En la actualidad para muchos cristianos Jesucristo es un personaje del pasado o un Dios lejano, que no se preocupa de nuestras necesidades. Para otras personas, el compromiso con Cristo se reduce a las obras sociales, hacen actividades en favor de los demás pero descuidan su vida espiritual, cayendo en el activismo. El tiempo de Cuaresma que estamos viviendo nos invita a descubrir que Jesús es un personaje actual y presente en la comunidad de creyentes. En el Evangelio encontramos este pasaje: “Yo estoy con ustedes todos los días hasta el fin del mundo”(Mt 28,20), y estas son palabras que se cumplen porque Dios no miente, su presencia es real, no es producto de nuestra imaginación. Los cristianos no seguimos unas bellas ideas sino a una persona real, que nos propone un estilo diferente a los criterios que nos presenta el mundo.
De muchas maneras el Señor está presente en la Iglesia, camina con su pueblo como lo hizo en medio del pueblo elegido, Israel. Está presente en su Palabra, que se proclama solemnemente en las celebraciones litúrgicas o leemos en casa como fuente de nuestra oración, la llamada “lectio divina”; Jesús también está presente en cada hermano y en la comunidad que con frecuencia se congrega en su nombre para hacer oración. Está realmente presente en los sacramentos y de manera especial en la Eucaristía, sacramento de nuestra fe. Cuando el sacerdote dice “Éste es el Cordero de Dios que quita el pecado del mundo”, está afirmando la presencia real y verdadera de Jesucristo en la Eucaristía, y nos invita a recibirlo con sentimientos de devoción y adoración. Pero para ello debemos estar preparados, manteniéndonos en la gracia de Dios.

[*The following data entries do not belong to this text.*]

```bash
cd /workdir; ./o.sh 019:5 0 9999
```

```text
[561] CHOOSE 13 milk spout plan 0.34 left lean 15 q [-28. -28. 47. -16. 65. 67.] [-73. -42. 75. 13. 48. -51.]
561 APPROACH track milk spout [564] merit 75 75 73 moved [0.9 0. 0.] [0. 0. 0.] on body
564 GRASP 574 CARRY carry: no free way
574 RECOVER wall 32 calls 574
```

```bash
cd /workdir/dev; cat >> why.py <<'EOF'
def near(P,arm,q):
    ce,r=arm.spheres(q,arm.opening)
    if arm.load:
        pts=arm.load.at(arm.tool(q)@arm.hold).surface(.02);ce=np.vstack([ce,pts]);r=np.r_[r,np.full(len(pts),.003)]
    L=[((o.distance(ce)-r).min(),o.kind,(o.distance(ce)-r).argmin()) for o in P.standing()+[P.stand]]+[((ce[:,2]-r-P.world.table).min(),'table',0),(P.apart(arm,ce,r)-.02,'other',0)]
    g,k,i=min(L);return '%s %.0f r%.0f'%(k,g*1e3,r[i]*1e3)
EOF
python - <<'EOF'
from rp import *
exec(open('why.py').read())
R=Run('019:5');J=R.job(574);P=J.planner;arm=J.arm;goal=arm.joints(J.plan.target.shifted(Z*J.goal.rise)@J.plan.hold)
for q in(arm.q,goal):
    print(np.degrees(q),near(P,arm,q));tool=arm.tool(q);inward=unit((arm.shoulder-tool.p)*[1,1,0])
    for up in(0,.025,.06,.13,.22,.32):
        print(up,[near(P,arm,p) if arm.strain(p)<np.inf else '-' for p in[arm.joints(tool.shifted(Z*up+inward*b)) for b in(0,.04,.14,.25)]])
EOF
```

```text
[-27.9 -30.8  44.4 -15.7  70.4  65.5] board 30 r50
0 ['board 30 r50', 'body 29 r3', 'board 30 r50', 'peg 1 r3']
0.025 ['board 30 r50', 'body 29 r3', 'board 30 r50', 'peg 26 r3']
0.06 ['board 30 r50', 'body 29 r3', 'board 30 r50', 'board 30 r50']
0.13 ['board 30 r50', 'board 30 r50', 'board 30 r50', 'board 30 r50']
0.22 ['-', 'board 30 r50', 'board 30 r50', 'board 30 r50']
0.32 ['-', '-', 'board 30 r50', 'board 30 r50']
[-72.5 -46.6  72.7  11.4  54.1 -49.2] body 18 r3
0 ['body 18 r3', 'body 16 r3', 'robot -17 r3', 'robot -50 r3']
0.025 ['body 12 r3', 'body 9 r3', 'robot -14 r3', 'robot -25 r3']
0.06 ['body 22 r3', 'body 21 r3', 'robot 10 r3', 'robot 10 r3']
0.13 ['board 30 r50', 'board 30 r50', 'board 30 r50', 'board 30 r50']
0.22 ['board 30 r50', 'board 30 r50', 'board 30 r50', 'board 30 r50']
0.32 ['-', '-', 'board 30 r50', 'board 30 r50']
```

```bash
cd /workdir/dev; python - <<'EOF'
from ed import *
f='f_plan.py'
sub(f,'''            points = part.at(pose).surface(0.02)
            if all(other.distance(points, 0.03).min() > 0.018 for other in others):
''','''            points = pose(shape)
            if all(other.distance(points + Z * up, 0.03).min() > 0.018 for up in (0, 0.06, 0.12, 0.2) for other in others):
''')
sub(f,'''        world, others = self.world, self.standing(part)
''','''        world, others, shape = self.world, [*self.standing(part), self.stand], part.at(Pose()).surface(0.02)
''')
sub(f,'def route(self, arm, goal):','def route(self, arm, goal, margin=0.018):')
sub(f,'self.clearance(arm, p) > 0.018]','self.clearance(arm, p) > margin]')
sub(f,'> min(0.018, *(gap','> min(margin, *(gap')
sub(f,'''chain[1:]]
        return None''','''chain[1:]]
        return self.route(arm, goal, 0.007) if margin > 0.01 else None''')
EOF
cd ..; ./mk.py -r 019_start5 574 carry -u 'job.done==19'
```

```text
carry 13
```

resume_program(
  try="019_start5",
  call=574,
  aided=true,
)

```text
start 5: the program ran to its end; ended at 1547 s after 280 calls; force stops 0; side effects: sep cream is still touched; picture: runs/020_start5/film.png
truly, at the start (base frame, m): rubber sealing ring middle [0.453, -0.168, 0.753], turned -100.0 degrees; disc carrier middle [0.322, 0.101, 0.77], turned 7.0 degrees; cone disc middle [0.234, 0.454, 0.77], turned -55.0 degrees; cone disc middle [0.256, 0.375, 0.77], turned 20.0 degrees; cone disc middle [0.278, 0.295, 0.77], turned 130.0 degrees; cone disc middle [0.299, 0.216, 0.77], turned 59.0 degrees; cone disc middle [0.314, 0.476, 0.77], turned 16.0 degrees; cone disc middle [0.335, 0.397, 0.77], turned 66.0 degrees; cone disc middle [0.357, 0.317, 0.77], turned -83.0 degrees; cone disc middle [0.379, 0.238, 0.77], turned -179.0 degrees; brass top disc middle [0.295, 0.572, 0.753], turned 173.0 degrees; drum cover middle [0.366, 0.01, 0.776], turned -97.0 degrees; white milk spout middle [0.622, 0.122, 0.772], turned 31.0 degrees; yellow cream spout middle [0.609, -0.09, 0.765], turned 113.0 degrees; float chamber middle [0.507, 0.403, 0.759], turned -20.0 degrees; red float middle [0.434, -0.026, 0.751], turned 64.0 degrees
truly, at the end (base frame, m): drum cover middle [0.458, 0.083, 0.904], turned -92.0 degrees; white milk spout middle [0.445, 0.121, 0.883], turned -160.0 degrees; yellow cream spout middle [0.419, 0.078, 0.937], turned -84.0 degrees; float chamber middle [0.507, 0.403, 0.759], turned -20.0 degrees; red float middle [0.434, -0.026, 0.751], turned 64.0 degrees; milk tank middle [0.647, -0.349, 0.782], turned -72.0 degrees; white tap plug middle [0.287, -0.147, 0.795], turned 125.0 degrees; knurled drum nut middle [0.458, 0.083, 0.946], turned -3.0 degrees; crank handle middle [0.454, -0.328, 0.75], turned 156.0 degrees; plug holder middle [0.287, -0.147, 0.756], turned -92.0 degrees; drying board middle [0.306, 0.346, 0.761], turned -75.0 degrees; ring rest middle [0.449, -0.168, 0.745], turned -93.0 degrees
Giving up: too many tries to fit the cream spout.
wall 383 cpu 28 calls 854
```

Reconociendo la cercanía del Buen Pastor, su presencia real dentro y fuera de la celebración eucarística, nuestro pueblo cristiano y católico lo ha considerado amigo y confidente, “Dios con nosotros”, guía del pueblo peregrino; así lo demuestra en las diversas expresiones de fe, en los momentos de adoración al Santísimo Sacramento, en las procesiones eucarísticas y, especialmente, en el Jubileo Eucarístico de las Cuarenta Horas, verdadera fiesta patronal en cada parroquia y comunidad. La experiencia del santo jubileo es una de las más bellas manifestaciones de la profunda fe de nuestro pueblo: cantos, plegarias, vigilias; se respira un ambiente festivo, todo se llena de alegría porque el Señor está con nosotros, nos congrega y nos invita a vivir la fraternidad propia de los hijos de Dios. El Jubileo de las 40 Horas es la manifestación pública de nuestra fe en la presencia real de Jesucristo en la Eucaristía, es la adoración del pueblo a Dios y testimonio de su amor.
Que sepamos aprovechar todas las oportunidades que tengamos y dedicarle, no solo unos minutos, sino todo el tiempo que podamos, a la adoración eucarística, para -desde el silencio de nuestro corazón- pedirle al Señor las gracias que necesitamos para cumplir de la mejor manera nuestra misión. Que oremos por nuestros hermanos y sobre todo por la paz del mundo entero.